Reports: U.S. Q2 Online Sales Slide, but E-Tailers Cutting Costs

U.S. e-commerce sales in the second quarter of 2001 dropped 1.8 percent from the previous quarter, the Census Bureau of the U.S. Department of Commerce announced Thursday.

Online sales for Q2, not adjusted for seasonal, holiday or trading-day differences, were US$7.458 billion — 0.9 percent of total retail sales. In contrast, overall retail sales actually grew 10.8 percent during the quarter, the report said.

However, not all news from the online sector is discouraging. Year-over-year e-commerce sales actually grew 24.7 percent, according to the Commerce Department.

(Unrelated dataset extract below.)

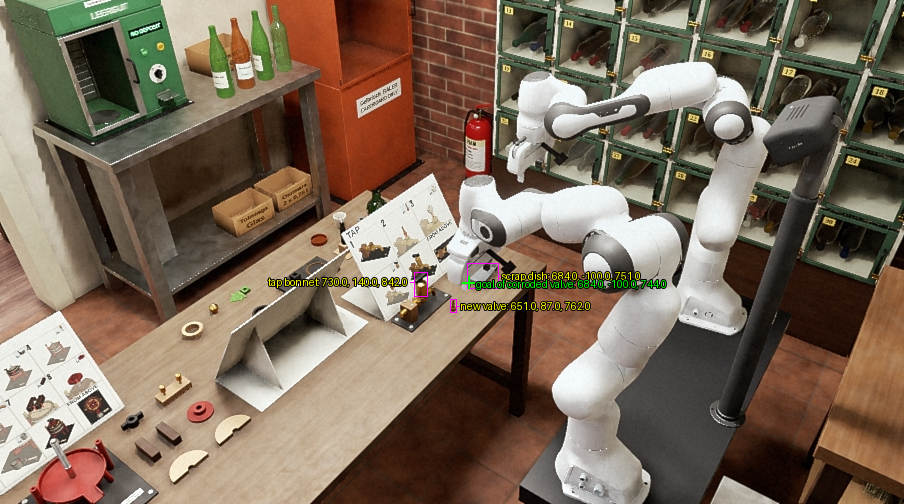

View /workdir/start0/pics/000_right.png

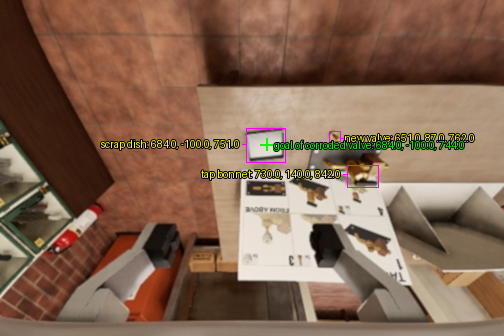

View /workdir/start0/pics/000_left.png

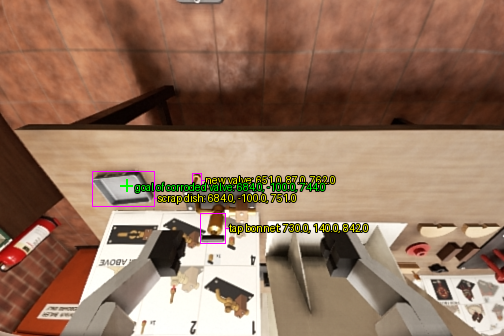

Additionally, the latest “State of Online Retailing” report, issued Wednesday by and the Boston Consulting Group (BCG), found that per-customer acquisition costs for e-tailers continue to drop, falling from $18 in Q1 to $14 in Q2.

The Commerce Department said that overall, consumer retail spending grew at its slowest pace in nine months. However, analysts disagree about the extent to which larger economic trends directly impact e-tailers.

Pick A Side

“In the early days of online retail, seasonality didn’t even matter because growth rates were so steep,” BCG e-commerce manager James Vogtle told the E-Commerce Times. “I think at this point, the online channel is a significant portion of retail that will be affected by general retail trends.”

Others argue that because online retail is in the early growth stage, there is still plenty of room to grow significantly, even if retail as a whole does not grow at all.

However, Vogtle said, when you look at the biggest online categories — such as travel, books and computer hardware — you start to see a different picture.

“Those categories tend to be more discretionary, so they may be more impacted by the downturn of the economy, as opposed to apparel and groceries, which are two of the largest categories offline,” said Vogtle.

Choosing Profits Over Growth

According to Vogtle, there is another important factor to consider when looking at the latest sales numbers. As e-tailers continue focusing on profitability, they typically experience higher margins but slower growth.

In fact, though per-customer acquisition spending is down, conversion rates have dropped as well, from 2.3 percent in Q1 to 2.2 percent in Q2, according to the report.

“Our hypothesis is that as retailers are upping their strategies to bring higher profits, they are raising prices or trimming back on the features and service levels they were providing in the past,” Vogtle said.

Getting Direct

One of the fundamental drivers behind the lower acquisition costs remains the switch from mass marketing to direct or targeted marketing efforts.

According to, 35 percent of marketing budgets in Q2 2001 were spent on proprietary, targeted media (such as e-mail, catalogs and direct mail), up from 21 percent in 2000.

Portal advertising remains the mass marketing channel of choice for many e-tailers, accounting for 23 percent of marketing budgets, the report said.

“We expected awhile ago that portals would become less important as consumers became more familiar with Web sites, but we haven’t seen that happen,” said Vogtle. “At this point, [portal advertising] is unlikely to increase, but it’s unclear whether it will stay steady or decrease.”